调用前检查某项是否为函数

Question

I have a class that looks a bit like this:

<?php

namespace App\Http\Controllers;

use Exception;
use Illuminate\Http\Request;

class FormatAddressController extends Controller
{
    public function __construct()
    {
        $this->middleware(['api-auth']);
        $this->middleware(['api-after']);
    }

    public function format(Request $request) {
        // TODO first, get customer settings to see what functions to run, and how to run them
        // but, assume that the settings come as an array where the key is the function name
        // and the value is one of NULL, false, or settings to pass through to the function
        $settings = ['isoAndCountry' => true, 'testFunc' => ['testSetting' => 'test setting value']];

        $address = $request->input('address');

        $errors = [];

        foreach ($settings as $funcName => $funcSettings) {    
            try {
                $address = $this->$funcName($funcSettings, $address); // every function has to return the modified address
            } catch(Exception $e) {
                $errors[$funcName] = $e;
            }

        }

        return response()->json([
            'address' => $address,
            'errors' => $errors
        ]);
    }

    public function isoAndCountry($settings, $address) {
        // TODO

        return $address;
    }
}

Now, when I call this function, isoAndCountry, through that settings loop I defined above, it works! It works just fine.

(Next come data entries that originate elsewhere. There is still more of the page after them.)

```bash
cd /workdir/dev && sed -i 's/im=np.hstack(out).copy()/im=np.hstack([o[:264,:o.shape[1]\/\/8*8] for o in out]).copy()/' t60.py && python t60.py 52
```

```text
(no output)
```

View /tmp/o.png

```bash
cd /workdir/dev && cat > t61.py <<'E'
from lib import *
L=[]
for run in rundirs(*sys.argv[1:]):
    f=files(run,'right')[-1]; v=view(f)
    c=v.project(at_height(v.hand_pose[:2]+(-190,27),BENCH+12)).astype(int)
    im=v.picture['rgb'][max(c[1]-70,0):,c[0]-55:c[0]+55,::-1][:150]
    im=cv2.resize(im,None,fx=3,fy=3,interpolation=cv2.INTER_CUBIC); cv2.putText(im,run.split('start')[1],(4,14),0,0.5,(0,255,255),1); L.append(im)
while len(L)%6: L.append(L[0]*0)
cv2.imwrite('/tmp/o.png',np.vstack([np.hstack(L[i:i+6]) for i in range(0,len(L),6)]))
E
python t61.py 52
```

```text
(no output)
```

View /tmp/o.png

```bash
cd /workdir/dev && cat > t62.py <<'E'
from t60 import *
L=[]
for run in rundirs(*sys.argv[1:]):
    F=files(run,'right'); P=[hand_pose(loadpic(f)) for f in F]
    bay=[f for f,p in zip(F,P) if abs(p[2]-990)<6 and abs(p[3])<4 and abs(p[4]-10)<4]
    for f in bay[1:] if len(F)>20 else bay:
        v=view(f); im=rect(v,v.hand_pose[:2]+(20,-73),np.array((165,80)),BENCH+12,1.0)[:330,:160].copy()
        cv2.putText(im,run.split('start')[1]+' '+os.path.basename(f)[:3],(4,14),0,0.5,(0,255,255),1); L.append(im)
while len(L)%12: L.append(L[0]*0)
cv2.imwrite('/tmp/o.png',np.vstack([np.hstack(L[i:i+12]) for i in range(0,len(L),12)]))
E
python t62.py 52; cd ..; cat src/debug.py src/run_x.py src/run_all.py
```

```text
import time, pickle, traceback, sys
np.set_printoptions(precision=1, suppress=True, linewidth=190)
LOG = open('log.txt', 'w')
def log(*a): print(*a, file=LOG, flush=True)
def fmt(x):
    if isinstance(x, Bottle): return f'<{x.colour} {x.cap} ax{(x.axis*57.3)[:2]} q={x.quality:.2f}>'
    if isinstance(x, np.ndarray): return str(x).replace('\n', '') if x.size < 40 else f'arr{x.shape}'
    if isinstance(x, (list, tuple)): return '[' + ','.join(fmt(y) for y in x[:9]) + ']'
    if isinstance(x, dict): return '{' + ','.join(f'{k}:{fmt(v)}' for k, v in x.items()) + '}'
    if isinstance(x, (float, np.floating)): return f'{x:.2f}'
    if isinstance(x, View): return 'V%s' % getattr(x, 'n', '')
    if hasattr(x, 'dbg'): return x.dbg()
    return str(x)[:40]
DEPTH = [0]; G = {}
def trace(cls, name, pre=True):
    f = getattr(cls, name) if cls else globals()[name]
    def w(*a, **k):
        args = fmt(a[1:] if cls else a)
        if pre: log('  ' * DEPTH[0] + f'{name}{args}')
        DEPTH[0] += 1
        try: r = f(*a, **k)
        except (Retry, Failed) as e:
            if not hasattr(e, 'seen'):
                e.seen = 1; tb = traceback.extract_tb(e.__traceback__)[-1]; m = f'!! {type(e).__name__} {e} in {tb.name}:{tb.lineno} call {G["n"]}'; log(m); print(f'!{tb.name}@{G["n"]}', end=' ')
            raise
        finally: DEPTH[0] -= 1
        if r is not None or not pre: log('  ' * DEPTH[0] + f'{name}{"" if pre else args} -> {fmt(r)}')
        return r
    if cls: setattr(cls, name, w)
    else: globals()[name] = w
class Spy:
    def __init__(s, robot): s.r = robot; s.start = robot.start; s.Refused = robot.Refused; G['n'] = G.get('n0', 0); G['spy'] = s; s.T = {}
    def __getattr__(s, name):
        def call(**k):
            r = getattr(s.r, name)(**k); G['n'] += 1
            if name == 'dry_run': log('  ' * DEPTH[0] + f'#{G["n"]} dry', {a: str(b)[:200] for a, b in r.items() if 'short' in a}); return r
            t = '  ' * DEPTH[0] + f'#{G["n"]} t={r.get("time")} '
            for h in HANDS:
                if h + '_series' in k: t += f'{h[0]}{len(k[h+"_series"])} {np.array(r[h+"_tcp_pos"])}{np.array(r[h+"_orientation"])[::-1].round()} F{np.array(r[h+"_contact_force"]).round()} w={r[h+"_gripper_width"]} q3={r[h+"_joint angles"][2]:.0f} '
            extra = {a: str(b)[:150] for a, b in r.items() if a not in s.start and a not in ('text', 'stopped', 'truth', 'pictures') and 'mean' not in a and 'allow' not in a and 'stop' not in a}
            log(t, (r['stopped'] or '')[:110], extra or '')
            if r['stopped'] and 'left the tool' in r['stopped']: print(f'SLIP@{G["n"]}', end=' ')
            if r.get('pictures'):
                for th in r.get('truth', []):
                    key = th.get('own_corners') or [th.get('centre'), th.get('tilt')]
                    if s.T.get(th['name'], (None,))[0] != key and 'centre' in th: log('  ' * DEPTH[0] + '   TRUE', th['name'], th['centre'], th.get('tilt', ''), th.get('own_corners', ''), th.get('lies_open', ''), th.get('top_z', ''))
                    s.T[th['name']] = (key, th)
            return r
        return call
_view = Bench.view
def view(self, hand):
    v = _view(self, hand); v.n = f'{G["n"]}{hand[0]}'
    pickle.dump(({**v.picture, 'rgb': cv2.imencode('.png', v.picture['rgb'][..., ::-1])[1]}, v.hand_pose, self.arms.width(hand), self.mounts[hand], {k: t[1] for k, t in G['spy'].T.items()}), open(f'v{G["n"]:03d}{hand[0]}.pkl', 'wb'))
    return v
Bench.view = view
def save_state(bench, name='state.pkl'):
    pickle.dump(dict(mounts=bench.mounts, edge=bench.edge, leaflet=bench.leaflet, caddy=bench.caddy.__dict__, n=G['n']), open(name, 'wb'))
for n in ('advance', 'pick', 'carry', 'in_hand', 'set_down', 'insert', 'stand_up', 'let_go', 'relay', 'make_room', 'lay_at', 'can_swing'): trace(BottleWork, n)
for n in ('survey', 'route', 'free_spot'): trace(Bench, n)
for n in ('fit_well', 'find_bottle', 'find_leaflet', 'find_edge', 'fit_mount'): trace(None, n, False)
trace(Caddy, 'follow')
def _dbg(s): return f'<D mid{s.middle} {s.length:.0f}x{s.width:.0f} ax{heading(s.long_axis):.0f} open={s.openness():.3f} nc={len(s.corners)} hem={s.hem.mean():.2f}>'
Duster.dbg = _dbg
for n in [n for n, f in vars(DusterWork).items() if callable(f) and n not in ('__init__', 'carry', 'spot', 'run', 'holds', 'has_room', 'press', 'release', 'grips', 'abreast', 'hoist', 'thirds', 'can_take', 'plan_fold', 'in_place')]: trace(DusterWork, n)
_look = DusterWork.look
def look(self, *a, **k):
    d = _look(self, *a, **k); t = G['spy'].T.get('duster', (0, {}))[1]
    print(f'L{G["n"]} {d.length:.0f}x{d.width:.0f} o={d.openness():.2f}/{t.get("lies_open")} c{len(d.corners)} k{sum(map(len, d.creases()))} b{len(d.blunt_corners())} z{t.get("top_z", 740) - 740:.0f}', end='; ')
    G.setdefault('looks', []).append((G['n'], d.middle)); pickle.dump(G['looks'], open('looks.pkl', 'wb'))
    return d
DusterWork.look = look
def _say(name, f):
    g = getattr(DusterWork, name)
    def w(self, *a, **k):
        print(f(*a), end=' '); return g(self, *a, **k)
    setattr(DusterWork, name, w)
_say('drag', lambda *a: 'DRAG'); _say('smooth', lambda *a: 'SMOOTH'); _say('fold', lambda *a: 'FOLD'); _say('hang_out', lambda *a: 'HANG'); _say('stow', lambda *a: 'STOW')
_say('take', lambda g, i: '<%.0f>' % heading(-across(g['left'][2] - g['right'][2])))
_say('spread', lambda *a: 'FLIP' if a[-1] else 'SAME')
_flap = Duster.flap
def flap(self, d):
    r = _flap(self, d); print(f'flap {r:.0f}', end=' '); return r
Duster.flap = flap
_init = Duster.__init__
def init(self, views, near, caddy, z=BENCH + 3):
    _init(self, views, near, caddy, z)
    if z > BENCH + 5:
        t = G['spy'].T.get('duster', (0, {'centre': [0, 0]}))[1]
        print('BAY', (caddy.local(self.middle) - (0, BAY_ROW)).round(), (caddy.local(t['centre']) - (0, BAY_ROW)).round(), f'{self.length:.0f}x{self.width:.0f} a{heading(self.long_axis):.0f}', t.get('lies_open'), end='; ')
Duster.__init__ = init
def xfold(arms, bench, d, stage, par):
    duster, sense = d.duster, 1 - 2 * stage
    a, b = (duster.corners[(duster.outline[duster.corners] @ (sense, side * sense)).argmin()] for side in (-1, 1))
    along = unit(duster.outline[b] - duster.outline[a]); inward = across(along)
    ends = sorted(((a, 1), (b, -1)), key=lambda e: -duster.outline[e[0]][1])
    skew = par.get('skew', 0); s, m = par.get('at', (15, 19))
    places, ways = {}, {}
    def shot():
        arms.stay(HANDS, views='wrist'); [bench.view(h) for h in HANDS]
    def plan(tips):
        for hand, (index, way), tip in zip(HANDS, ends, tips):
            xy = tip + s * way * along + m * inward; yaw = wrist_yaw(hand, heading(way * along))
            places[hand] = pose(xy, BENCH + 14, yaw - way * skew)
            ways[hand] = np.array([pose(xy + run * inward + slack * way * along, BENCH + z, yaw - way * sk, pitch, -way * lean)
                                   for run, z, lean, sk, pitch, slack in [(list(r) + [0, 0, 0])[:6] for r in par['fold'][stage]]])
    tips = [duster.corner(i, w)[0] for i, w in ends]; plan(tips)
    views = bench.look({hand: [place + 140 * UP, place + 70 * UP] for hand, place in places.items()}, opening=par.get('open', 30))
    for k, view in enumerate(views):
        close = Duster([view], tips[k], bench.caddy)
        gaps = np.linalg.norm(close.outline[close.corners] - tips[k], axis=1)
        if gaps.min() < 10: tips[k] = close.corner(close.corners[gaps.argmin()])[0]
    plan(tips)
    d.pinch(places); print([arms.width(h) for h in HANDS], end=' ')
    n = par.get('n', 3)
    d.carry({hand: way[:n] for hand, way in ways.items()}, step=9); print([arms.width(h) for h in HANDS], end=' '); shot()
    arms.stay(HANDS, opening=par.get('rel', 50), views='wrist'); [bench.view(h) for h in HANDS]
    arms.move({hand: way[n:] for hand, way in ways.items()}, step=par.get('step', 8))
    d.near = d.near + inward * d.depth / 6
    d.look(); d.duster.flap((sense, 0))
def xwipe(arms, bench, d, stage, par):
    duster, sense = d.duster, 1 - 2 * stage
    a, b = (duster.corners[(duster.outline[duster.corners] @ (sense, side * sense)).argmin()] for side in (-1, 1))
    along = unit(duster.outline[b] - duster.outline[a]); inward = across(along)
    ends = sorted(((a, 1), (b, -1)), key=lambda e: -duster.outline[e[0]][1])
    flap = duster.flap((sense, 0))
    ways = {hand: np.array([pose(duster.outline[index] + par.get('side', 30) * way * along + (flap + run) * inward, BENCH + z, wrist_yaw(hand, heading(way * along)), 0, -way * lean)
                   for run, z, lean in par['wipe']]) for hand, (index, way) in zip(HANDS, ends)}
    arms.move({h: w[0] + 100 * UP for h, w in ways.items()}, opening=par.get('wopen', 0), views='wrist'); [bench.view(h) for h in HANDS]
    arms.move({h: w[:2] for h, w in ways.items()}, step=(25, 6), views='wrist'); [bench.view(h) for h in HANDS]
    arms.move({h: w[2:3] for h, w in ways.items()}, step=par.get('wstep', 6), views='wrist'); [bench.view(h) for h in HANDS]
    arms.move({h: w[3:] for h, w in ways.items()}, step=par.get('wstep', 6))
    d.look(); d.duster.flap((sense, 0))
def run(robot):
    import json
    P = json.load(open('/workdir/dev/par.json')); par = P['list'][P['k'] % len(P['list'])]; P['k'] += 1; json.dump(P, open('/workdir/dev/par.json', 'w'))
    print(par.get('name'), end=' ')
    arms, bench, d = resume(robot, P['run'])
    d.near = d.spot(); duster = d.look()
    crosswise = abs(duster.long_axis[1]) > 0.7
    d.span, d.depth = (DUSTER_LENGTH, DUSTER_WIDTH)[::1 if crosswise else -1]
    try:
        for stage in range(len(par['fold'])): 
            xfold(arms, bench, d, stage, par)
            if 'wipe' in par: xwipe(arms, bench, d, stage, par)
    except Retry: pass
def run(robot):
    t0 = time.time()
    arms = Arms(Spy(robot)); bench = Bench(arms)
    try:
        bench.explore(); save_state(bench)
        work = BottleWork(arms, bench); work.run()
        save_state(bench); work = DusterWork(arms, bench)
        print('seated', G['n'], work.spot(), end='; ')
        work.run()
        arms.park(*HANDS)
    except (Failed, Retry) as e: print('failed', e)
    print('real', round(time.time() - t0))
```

However I tried following this thread and checking is_callable and... it errors:

            if (is_callable($this->$funcName)) {
                try {
                    $address = $this->$funcName($funcSettings, $address); // every function has to return the modified address
                } catch(Exception $e) {
                    $errors[$funcName] = $e;
                }
            }

How can I check if it's callable? Why doesn't this work?

Answer 1

可能这也可以解决问题：

 if(method_exists($this,$funcName)){ ... }

Answer 2

You have to use method_exists here to check if the method really exists in the class.

foreach ($settings as $funcName => $funcSettings) {
    if (method_exists($this, $funcName)) {
        $this->$funcName($funcSettings, $address);
    }
}

The reason why is_callable will not work in your scenario is because Laravel controllers has a __call magic method which will handle undefined methods, so running is_callable on any non existing methods would return true.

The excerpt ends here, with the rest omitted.